The limitation period for first degree felony injury to an elderly or disabled individual is ten years. The limitation period for injury to a child is ten years from the injured child’s 18th birthday. If it is charged as anything other than a first degree felony, the limitation period is five years.
INJURY TO A CHILD, ELDERLY INDIVIDUAL, OR DISABLED INDIVIDUAL IN TEXAS
Injury to a child, elderly individual, or disabled individual covers a wide range of conduct. If a person causes physical or mental injury to one of those protected individuals—other than by pure accident—it is possible to be charged with a crime. A person responsible for a protected individual’s care may also be charged with injury by omission if the person fails to adequately care for the individual.
TEXAS INJURY TO A CHILD, ELDERLY INDIVIDUAL, OR DISABLED INDIVIDUAL COURT CASES
The case law in Texas regarding injury to a child, elderly individual, or disabled individual illustrates the statute’s application.
- What is an example of injury to a child by omission? In Proo v. State, a healthy five-year-old child moved in with his father, step-mother, and step-grandmother. Six months later, he died of dehydration, malnutrition, and head trauma. All three adults were convicted of failing to provide adequate nourishment and medical care for the child. The step-grandmother appealed, but the appellate court found she had assumed care, custody, and control of the child by watching him on numerous occasions. By failing to care for the child, she caused serious bodily injury and death to the child by omission.
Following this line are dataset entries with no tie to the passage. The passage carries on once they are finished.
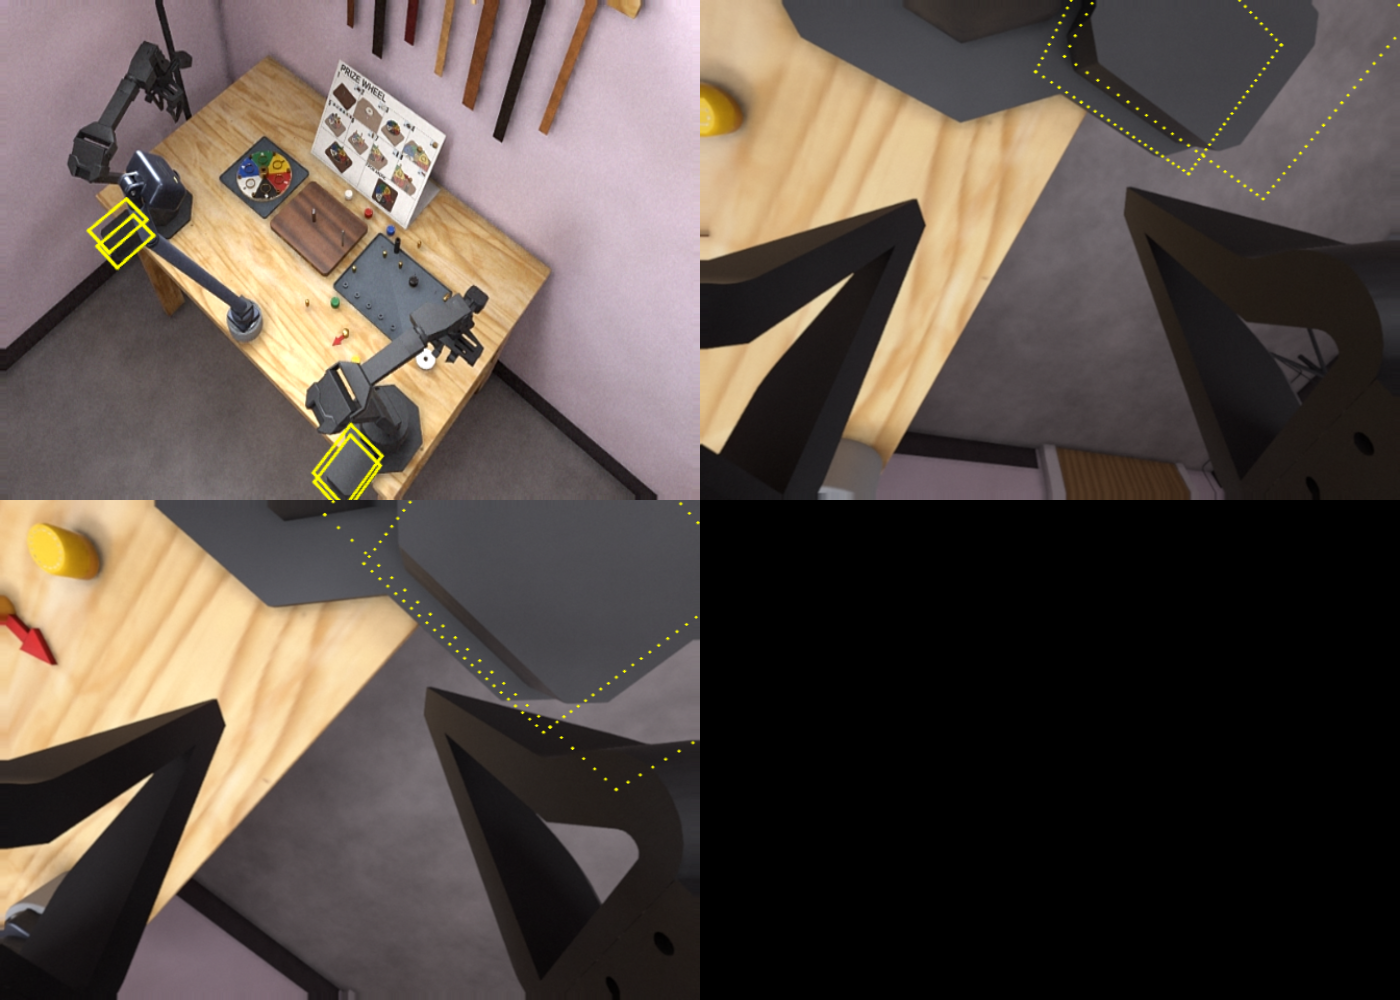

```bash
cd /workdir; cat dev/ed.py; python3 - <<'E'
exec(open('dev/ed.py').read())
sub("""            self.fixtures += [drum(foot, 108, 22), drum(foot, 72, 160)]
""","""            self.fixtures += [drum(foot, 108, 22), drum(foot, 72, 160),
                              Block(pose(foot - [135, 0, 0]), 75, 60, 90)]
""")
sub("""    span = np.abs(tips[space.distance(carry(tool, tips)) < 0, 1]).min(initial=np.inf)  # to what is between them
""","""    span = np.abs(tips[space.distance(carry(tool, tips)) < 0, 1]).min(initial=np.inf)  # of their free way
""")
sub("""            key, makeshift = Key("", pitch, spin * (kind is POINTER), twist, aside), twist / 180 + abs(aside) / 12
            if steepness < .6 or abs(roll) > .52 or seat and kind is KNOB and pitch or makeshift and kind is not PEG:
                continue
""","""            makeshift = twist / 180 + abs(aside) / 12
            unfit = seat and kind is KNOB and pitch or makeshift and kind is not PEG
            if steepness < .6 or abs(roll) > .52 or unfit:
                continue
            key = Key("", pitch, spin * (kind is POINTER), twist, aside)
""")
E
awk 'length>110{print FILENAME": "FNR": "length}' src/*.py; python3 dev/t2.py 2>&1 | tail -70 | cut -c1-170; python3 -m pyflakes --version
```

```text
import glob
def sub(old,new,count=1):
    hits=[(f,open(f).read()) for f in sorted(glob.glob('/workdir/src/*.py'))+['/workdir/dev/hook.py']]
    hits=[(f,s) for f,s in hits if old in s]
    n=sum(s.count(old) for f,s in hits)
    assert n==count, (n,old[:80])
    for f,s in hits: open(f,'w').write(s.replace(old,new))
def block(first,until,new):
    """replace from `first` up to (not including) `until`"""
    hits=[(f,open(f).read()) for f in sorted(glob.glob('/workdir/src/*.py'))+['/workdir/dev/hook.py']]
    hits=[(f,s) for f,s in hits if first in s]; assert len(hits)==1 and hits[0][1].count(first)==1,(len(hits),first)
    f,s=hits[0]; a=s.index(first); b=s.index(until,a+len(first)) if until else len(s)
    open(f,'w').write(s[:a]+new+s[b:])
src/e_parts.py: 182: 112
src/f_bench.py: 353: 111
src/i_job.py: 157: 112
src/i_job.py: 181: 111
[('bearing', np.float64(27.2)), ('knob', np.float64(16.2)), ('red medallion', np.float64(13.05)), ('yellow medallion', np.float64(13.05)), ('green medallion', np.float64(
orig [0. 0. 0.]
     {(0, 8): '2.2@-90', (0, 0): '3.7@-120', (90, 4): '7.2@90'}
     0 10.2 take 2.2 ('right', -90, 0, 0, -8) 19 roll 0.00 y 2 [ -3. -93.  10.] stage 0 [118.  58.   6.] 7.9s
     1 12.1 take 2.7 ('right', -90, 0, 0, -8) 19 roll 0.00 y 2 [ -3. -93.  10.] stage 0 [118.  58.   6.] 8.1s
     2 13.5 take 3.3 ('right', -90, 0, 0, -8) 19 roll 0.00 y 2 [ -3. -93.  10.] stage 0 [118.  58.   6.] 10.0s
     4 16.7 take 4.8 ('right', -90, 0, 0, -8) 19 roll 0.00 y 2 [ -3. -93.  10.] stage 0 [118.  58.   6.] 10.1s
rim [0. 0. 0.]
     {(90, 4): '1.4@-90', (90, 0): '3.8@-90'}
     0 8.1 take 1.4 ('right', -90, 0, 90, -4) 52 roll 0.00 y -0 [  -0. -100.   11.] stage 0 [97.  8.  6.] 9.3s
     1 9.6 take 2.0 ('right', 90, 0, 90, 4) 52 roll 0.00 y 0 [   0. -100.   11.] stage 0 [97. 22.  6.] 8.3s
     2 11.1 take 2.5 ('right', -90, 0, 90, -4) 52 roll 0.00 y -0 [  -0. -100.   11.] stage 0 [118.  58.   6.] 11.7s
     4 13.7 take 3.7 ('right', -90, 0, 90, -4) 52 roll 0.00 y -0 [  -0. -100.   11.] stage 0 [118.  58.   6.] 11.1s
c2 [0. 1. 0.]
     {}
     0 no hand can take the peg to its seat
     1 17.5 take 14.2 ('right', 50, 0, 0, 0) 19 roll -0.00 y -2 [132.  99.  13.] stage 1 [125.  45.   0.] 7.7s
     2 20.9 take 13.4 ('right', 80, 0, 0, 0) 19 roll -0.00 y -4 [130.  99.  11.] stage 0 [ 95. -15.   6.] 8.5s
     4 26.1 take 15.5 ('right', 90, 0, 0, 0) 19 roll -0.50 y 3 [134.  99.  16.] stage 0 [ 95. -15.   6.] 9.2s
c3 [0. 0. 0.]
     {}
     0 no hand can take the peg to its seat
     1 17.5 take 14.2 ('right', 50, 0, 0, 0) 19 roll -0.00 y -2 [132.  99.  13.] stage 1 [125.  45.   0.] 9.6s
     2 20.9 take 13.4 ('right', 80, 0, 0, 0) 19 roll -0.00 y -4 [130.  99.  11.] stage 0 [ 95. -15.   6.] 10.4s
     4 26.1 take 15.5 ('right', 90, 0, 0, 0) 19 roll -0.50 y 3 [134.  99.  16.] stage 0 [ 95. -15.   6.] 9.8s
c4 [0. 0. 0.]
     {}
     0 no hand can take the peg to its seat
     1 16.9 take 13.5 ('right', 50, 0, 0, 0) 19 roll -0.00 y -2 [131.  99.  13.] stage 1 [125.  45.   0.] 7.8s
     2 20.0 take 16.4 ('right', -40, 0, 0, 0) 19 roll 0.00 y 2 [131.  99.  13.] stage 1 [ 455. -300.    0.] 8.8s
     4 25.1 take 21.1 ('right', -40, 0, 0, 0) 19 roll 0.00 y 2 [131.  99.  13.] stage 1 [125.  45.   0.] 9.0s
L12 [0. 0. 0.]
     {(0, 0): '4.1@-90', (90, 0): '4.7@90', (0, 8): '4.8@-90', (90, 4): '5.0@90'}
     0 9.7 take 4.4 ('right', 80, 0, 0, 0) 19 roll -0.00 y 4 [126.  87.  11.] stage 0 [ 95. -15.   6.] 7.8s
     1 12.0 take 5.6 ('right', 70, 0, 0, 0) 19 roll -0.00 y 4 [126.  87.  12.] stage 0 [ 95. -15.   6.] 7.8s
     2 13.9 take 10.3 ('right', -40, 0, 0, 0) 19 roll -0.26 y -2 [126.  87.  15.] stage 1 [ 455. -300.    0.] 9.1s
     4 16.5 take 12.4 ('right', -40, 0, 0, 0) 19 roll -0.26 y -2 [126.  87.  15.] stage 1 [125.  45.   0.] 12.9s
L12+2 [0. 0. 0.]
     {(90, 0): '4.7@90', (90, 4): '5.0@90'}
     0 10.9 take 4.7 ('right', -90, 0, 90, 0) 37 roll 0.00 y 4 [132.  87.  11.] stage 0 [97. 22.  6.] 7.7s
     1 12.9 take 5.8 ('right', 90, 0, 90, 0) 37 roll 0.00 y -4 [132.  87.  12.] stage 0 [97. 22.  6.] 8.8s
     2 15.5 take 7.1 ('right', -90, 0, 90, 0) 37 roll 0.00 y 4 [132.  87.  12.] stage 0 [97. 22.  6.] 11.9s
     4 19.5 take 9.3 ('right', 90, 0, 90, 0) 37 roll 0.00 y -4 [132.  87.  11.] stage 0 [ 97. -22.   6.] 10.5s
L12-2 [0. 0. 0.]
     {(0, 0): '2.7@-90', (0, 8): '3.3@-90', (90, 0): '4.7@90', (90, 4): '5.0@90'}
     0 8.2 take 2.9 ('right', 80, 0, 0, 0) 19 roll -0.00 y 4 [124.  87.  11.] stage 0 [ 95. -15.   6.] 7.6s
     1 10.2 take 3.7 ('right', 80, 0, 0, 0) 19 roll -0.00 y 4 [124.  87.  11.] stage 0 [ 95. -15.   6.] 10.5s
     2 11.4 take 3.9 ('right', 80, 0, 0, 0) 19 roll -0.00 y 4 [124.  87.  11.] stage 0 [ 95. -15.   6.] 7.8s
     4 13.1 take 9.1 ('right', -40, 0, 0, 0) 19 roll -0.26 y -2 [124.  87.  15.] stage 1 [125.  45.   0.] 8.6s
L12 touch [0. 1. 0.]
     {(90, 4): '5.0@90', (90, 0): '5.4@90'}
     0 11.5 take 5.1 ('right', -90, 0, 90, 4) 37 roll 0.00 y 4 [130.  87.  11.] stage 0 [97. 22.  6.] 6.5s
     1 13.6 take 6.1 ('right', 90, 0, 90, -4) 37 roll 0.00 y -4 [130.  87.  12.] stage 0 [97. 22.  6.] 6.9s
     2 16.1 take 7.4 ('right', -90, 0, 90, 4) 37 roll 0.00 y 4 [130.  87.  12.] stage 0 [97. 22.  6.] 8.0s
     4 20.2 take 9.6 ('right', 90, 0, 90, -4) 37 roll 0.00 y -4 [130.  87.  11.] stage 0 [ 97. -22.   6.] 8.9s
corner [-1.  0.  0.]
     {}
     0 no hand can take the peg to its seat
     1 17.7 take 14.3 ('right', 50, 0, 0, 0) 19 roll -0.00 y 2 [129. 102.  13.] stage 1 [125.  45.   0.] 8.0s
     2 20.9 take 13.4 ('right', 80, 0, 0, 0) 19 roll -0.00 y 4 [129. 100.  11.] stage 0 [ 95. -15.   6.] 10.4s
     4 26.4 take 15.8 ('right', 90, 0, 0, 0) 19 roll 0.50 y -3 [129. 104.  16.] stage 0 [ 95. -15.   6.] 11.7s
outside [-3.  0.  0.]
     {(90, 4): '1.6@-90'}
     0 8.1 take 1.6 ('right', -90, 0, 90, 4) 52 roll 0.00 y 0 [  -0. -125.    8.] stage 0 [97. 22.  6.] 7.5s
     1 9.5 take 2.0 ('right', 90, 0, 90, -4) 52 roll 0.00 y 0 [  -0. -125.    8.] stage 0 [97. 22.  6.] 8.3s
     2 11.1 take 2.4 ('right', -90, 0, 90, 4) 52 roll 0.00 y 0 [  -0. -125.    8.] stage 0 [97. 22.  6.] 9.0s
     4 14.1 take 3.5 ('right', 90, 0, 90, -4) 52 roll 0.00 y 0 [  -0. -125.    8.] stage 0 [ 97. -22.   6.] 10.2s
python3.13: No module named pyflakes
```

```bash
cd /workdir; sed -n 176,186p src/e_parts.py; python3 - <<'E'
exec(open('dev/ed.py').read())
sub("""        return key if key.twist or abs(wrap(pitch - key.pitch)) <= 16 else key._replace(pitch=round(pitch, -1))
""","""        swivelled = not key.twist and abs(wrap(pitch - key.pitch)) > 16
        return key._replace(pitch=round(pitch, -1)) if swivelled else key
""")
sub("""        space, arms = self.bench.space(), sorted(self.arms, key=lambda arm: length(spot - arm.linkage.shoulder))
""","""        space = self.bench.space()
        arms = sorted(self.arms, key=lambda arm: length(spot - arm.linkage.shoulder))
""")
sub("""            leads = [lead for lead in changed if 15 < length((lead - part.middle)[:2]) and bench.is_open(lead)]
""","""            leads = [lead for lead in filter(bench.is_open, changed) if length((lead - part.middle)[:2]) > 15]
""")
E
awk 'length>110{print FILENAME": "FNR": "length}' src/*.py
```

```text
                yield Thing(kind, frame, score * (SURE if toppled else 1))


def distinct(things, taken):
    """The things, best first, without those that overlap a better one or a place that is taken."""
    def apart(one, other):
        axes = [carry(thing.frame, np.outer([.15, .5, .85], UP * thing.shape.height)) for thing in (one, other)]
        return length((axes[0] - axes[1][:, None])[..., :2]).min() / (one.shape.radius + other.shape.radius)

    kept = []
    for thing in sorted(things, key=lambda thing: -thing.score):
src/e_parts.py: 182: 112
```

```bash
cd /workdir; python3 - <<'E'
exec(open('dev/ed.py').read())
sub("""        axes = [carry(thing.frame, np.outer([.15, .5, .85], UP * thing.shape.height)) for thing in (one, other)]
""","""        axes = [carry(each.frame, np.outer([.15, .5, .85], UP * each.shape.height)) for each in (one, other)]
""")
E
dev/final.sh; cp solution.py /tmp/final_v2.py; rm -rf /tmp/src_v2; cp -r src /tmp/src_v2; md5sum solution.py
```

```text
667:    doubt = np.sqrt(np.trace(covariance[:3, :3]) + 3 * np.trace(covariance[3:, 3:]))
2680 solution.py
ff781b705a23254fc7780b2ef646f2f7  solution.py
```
- Can one be charged with injuring or killing an unborn child? Texas courts have held that a pregnant woman who uses drugs during pregnancy may not be charged with injury to a child. See, e.g., Collins v. State, 890 S.W.2d 893 (Tex. App.—El Paso 1994, no pet.). The Texas Legislature codified this judicial decision, enacting Section 22.12 of the Penal Code in 2003. A mother who uses drugs or other substances during pregnancy cannot be charged with injury to a child.But in Cuellar v. State, the defendant was convicted for intoxication manslaughter after crashing into a pregnant woman’s car. When the woman was rushed to the hospital, doctors delivered a live baby who died shortly thereafter from injuries caused by the crash. The appellate court upheld his conviction.